Gano’s history, albeit tenuous, to the Milwaukee Rep goes back to when he was 15 years old. Both of his parents were actors and his father’s connection with the Rep led to Gano landing a personal audition with Robert Redford for the film Ordinary People. “My abilities as an actor?” he laughs, “that was my peak.” Timothy Hutton got the part.
Protagonist’s Perspective
As a storyteller, Gano’s best work has long put the listener inside the head of the protagonist. While the angst-ridden tunes from the Femmes’ debut album continue to strike a nerve, “Country Death Song” from their second album, Hallowed Ground, takes three chords and a simple melody into a harrowing space, conjuring Flannery O’Connor and William Faulkner. Not bad for the son of a Baptist reverend from Oak Creek.
Photo courtesy Milwaukee Repertory Theater
Eric Simonson (book), Gordon Gano (music), and Mark Clements (director) of 'Run Bambi Run'
Eric Simonson (book), Gordon Gano (music), and Mark Clements (director) of 'Run Bambi Run'
Because so much was reported in the Bembenek case, there was never a question of taking license. “But there is a matter of selecting and choosing and how things are presented … certainly, the people in the real events didn’t break out into a song, so in that sense it’s not realistic,” Gano explains. “But it is true to the facts journalistically, we are not making up anything. We are just drawing from those sources and making selectins how to tell the story.”
Years before Run Bambi Run, the lore of Bembenek’s story had been connected to music. When she was in the news, Bob Dylan was backstage at a Milwaukee concert and asked a local musician, “Do you think she did it?” Upon her release Bembenek’s celebrity status even put her on stage at the 1993 WAMI Awards where she presented the trophy for best new act.
“There is still a question. There are strongly held differing opinions,” Gano says about the story that inspired the production. Some of the people who were in the story are still alive.
Asked if he has an opinion about Bembenek’s guilt or innocence, “the simple answer is no,” Gano says. “But there is so much there that raises more than an eyebrow and problems related to a system and themes that are still with us today.
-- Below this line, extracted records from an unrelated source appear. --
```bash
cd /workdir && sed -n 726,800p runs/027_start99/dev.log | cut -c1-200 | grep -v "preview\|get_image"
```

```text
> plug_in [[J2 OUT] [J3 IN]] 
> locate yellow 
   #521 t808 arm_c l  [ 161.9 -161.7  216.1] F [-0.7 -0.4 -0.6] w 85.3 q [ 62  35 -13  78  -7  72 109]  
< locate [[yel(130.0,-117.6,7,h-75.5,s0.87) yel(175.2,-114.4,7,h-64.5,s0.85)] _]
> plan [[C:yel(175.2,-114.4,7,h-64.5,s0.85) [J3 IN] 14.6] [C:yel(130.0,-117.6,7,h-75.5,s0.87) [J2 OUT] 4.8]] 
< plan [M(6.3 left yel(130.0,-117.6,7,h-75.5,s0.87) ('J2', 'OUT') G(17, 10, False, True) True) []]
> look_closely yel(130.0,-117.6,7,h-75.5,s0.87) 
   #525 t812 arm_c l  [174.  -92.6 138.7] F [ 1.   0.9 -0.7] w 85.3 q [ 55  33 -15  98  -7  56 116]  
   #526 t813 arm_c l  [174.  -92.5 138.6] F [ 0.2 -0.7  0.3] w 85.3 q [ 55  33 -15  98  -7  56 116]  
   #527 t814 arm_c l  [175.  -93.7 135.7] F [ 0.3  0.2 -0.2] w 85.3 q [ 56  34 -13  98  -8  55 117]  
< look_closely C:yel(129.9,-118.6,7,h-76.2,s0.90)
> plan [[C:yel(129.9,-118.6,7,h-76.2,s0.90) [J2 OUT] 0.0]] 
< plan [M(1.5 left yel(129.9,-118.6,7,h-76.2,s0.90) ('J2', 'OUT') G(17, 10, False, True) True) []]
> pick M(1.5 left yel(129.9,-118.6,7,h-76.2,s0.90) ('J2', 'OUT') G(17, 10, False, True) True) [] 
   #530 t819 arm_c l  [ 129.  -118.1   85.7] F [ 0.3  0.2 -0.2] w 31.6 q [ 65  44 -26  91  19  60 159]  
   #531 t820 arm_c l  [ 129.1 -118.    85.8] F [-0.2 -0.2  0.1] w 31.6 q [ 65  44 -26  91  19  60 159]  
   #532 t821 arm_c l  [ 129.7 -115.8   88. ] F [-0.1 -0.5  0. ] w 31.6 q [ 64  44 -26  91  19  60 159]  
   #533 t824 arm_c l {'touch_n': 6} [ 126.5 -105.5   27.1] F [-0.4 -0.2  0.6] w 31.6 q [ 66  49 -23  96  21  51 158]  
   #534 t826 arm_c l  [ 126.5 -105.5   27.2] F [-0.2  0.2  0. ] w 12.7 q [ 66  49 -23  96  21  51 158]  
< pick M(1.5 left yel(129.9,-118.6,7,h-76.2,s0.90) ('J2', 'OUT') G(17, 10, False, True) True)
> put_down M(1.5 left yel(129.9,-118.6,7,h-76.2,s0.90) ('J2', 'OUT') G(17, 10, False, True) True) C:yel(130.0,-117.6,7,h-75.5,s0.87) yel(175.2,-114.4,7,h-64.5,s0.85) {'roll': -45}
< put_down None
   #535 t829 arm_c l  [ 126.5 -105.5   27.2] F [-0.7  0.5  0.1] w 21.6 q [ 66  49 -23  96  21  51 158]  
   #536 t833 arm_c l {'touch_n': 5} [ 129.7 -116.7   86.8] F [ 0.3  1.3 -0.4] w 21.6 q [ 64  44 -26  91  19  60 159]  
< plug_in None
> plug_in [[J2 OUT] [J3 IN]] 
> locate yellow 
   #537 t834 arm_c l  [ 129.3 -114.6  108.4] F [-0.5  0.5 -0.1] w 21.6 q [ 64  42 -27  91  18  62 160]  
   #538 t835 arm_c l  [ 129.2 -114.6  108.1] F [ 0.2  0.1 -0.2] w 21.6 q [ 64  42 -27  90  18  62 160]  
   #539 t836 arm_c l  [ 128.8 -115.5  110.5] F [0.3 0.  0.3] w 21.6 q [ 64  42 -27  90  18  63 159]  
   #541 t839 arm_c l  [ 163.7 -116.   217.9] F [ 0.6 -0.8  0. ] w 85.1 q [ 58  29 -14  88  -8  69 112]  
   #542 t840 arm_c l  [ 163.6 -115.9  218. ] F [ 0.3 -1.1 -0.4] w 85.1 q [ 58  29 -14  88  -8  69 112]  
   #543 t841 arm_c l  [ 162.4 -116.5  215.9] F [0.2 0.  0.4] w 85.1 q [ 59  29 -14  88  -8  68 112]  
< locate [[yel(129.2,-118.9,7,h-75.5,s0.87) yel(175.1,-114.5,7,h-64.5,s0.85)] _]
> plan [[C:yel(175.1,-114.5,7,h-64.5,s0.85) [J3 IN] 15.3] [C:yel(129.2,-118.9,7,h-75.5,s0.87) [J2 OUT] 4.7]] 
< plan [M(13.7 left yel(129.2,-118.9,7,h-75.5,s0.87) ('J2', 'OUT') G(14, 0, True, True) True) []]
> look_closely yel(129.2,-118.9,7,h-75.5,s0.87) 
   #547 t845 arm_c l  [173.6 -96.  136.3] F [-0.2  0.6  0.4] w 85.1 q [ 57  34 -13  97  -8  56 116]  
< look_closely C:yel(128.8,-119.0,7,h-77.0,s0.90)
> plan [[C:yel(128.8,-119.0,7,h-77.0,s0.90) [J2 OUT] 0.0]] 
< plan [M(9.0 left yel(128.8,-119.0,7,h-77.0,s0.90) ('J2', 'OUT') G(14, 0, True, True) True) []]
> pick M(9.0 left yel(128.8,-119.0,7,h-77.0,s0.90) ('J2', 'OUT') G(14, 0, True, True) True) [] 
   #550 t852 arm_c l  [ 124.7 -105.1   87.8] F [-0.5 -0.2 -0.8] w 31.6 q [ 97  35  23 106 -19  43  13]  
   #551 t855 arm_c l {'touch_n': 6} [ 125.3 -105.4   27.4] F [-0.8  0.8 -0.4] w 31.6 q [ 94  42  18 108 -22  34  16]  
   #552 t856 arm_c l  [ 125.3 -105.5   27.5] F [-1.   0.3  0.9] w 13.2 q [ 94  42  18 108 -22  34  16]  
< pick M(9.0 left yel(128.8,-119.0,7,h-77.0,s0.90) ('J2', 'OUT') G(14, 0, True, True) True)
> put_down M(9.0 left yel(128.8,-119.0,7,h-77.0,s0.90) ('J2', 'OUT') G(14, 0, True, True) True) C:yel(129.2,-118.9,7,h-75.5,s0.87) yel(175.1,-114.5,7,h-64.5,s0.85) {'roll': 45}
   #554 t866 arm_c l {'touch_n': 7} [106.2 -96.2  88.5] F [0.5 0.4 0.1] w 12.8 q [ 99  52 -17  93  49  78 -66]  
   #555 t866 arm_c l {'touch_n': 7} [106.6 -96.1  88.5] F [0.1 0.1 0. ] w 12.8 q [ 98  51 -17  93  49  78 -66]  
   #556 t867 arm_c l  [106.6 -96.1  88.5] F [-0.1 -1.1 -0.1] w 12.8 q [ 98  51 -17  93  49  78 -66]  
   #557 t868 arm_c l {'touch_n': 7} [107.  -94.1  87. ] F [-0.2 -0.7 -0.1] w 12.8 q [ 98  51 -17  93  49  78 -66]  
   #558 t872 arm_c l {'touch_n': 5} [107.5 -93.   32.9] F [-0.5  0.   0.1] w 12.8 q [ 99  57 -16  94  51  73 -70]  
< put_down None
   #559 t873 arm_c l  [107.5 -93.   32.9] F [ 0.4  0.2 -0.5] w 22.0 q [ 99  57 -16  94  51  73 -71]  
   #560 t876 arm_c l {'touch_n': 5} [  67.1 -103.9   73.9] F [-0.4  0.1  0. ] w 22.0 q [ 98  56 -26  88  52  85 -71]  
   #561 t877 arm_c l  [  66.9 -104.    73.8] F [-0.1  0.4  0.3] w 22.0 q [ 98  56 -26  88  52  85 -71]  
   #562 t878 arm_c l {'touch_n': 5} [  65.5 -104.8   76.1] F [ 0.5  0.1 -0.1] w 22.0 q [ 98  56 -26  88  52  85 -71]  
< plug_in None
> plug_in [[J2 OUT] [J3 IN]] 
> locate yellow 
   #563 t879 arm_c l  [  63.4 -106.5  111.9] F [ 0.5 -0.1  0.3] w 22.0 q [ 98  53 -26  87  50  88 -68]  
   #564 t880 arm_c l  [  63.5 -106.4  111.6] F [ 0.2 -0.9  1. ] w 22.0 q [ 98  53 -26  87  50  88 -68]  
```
I’ll stick with Dylan on this one.
“I get the feeling that a lot of people have their mind made up (about Bembenek’s guilt or innocence), or that this would make a good musical, or they think it is a terrible idea,” he continues.
There is a lot of humor, comedy, tragedy, sorrow, violence and anger in the work and the story is a “crazy wild ride,” he says. “I’d would like people to actually see it and hear it. I think that it allows for some different points of view, and it is asking the audience, ‘What do think?’”
Gordon Gano will also be in Milwaukee for the Violent Femmes concert with the Milwaukee Symphony Orchestra, Oct. 3 at the Bradley Symphony Center.